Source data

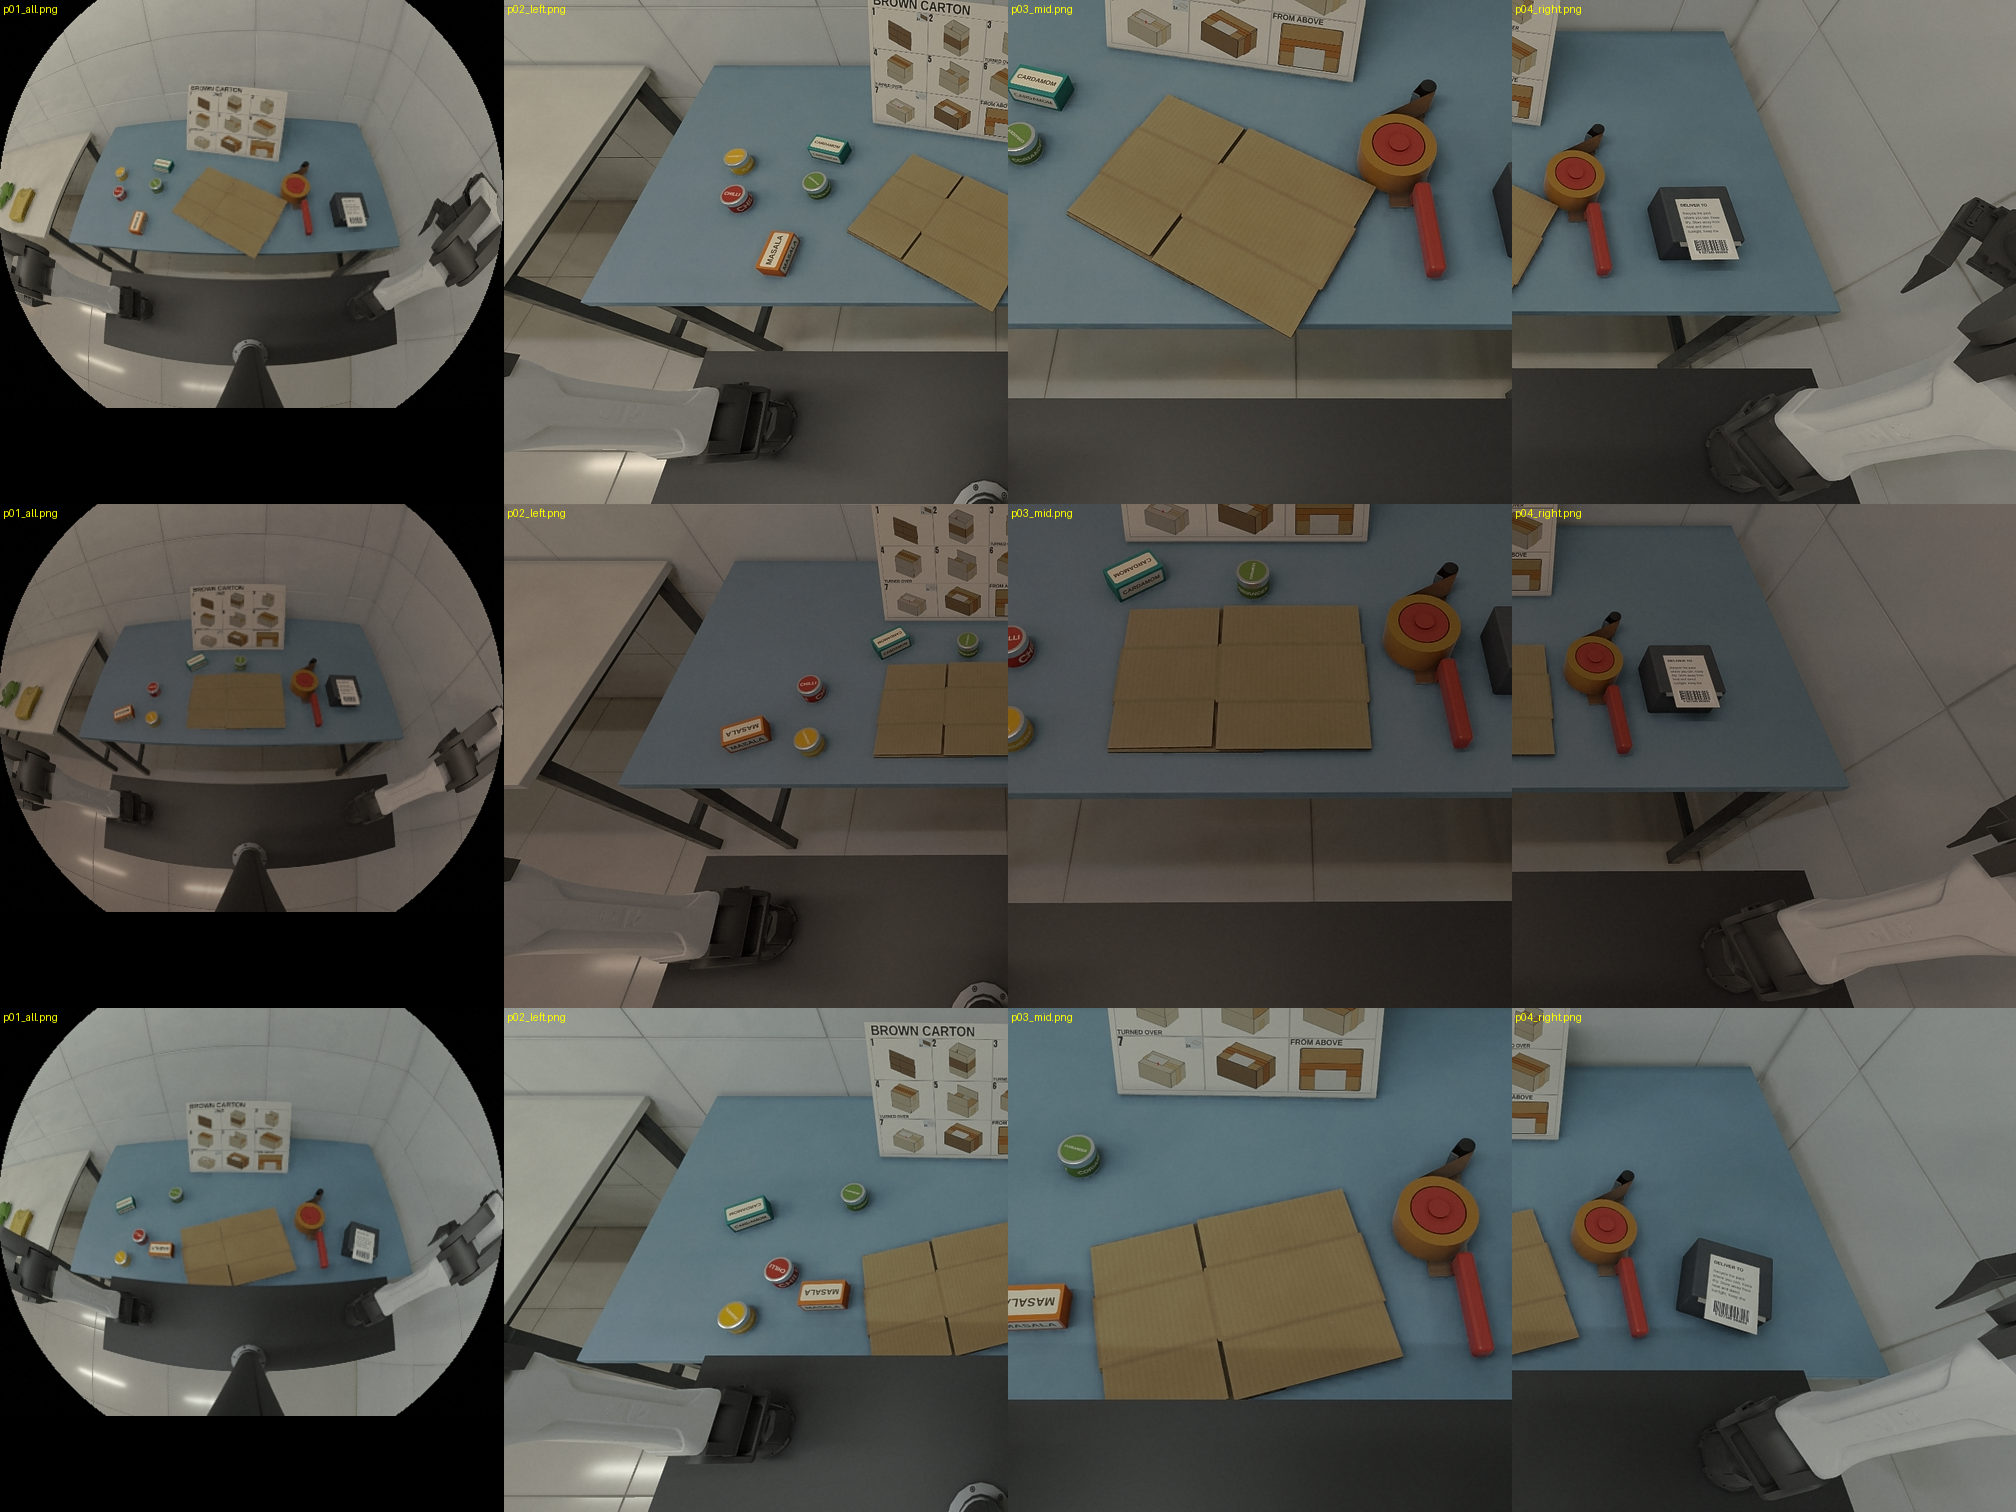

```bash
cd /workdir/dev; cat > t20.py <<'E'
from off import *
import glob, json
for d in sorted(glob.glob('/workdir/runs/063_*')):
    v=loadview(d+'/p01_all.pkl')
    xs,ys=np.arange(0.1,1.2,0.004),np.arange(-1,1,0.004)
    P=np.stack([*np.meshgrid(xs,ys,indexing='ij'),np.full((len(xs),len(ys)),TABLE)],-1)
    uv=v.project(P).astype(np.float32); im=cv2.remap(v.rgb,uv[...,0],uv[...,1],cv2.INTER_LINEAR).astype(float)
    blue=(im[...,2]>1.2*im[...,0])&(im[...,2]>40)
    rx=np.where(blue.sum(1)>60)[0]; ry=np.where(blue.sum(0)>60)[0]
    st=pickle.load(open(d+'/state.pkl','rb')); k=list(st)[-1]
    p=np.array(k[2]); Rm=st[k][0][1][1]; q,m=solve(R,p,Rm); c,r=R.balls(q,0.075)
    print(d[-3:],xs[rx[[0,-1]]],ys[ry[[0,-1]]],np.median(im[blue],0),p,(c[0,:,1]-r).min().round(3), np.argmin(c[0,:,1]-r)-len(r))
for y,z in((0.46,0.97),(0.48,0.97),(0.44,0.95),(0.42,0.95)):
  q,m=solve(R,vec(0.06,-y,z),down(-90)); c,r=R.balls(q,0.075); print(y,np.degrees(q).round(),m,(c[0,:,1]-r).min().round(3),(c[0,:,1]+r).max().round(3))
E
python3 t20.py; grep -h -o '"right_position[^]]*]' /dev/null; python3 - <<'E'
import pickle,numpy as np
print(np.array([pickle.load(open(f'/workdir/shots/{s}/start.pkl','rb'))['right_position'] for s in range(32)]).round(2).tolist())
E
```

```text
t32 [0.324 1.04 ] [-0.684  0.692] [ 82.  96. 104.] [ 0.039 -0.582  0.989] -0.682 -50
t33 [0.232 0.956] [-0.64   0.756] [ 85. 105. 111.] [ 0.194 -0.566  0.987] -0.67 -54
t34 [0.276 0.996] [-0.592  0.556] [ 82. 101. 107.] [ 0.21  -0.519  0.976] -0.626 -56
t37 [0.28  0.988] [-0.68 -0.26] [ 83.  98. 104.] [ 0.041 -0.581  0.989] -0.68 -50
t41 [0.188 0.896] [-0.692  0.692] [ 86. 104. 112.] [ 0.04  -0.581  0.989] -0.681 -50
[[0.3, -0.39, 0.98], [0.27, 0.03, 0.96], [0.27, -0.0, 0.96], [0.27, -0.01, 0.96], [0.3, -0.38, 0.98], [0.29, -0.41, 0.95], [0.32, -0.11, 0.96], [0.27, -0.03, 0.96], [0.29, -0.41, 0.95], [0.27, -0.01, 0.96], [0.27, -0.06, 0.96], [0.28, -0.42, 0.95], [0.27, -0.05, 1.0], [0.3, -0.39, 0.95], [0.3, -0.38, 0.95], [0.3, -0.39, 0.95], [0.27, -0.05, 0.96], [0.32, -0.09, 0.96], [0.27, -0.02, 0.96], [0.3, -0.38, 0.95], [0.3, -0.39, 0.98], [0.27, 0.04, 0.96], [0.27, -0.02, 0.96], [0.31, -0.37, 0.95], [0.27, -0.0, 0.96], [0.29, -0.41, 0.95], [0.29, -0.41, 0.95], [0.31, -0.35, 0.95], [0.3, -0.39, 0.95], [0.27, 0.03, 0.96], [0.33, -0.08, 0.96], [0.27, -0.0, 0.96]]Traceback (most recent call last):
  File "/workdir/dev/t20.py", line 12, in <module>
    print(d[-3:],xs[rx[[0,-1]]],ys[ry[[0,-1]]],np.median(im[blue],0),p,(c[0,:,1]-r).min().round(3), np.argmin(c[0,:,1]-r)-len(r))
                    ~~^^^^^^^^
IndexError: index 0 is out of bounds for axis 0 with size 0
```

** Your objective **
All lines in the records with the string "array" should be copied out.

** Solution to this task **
    p=np.array(k[2]); Rm=st[k][0][1][1]; q,m=solve(R,p,Rm); c,r=R.balls(q,0.075)
print(np.array([pickle.load(open(f'/workdir/shots/{s}/start.pkl','rb'))['right_position'] for s in range(32)]).round(2).tolist())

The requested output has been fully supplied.